Nov. 29, 2022

HBP researchers map the 'synaptic landscape' of a cognitive nucleus of the thalamus

Researchers from the Autonomous University of Madrid (UAM) supported by the Human Brain Project (HBP) were able for the first time to identify the origin, intranuclear distribution and size of all types of axon terminals present in a cognitive nucleus of the thalamus.

The results, published in The Journal of Neuroscience, may help to clarify the mechanisms of important brain functions, as well as to develop advanced computational models of the brain’s “neural wiring”.

The thalamus is a structure located deep in the brain. It acts as a central node in the multiregional neural networks that support perception, cognition, voluntary movement, and memory.

Although it is often described as a relay station for signals to the cerebral cortex, only a few nuclei in the human thalamus are actually dedicated to simple relaying.

Most of these nuclei integrate signals that converge from different points in the cerebral cortex, as well as excitatory and/or inhibitory subcortical signals, and send the result back to the cortex. The logic of this convergence and its impact on cortical function are still poorly understood. Now the recent findings of the HBP researchers provide new insights into this brain structure.

Confocal fluorescence microscopy comparing the distribution of synaptic terminals from the brainstem and spinal cord (green) or from the cerebral cortex (pink) in the posterior nucleus (Po) of the thalamus. Image: Casas-Torremocha et al.

A heterogeneous mosaic

“We have found that, unlike the homogeneous pattern of the simple retransmission nuclei, the pattern of the cognitive nuclei is highly heterogeneous, like a mosaic,” the authors explain.

"This finding implies that neuronal subpopulations of the same nucleus can receive different combinations of signals and thus produce different computations, creating multiple functionally different parallel circuits," they add.

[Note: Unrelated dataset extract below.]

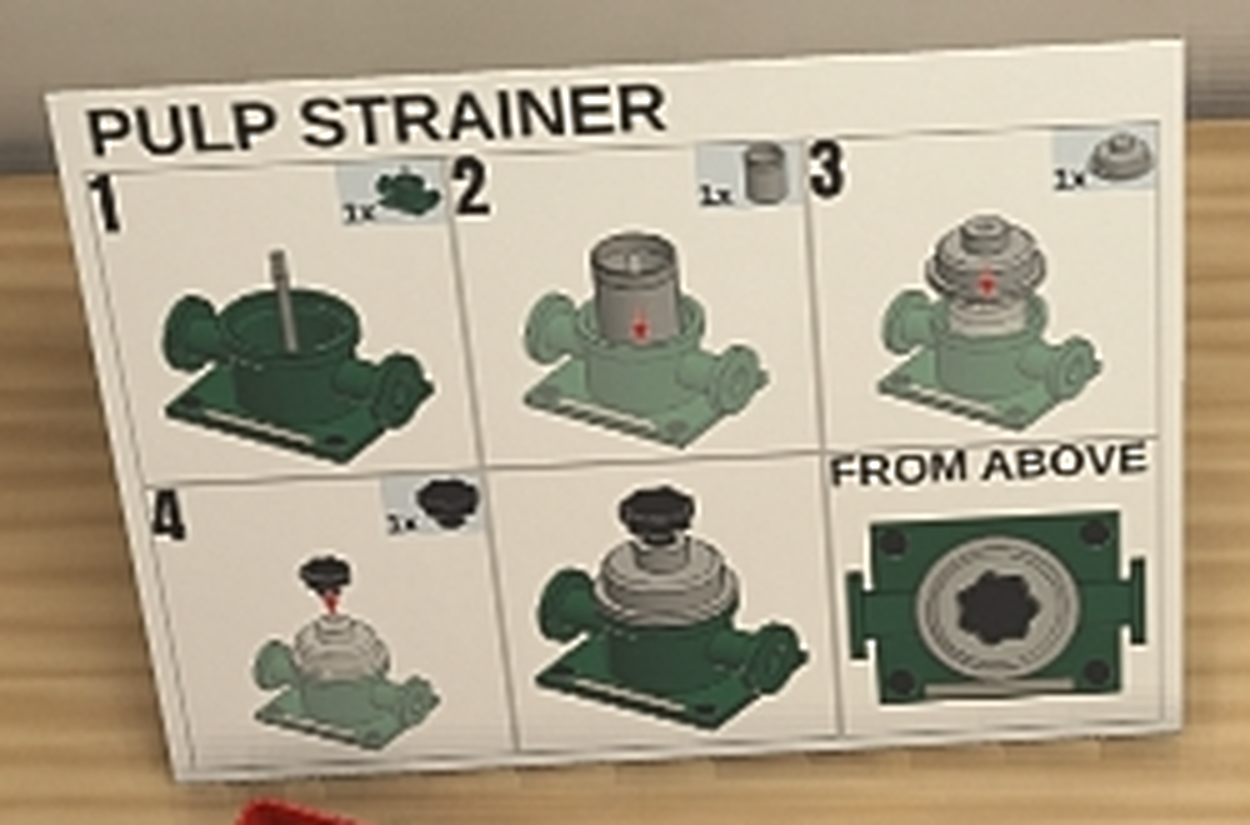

These results significantly advance our understanding of the basic principles of the 'neural wiring' of the brain. Knowing these principles is the basis for clarifying the physiology and pathophysiology of perception, cognition, voluntary movement, and memory, as well as for developing advanced computational models of these circuits.

The researchers worked in mouse models with immunolabeling techniques to remotely trace neuronal connections and measure axons originating from specific neuronal groups, from the cerebral cortex to the spinal cord.

The work is authored by Diana Casas, Mario Rubio, Lucia Prensa, César Porrero and Francisco Clascá, from the Department of Anatomy, Histology and Neuroscience of the Faculty of Medicine at the UAM, in collaboration with researchers from the Department of Anatomy, Physiology and Genetics of the University of Oxford.

The studies were carried out over five years, with funding from the European Commission (Human Brain Project - Horizon 2020 Program) and the Ministry of Science and Innovation of Spain.

Original text in Spanish


Casas-Torremocha D, Rubio-Teves M, Hoerder-Suabedissen A, Hayashi S, Prensa L, Molnár Z, Porrero C, Clascá F. 2022. A combinatorial input landscape in the "higher-order relay" posterior thalamic nucleus. Journal of Neuroscience 42 (41) 7757-7781.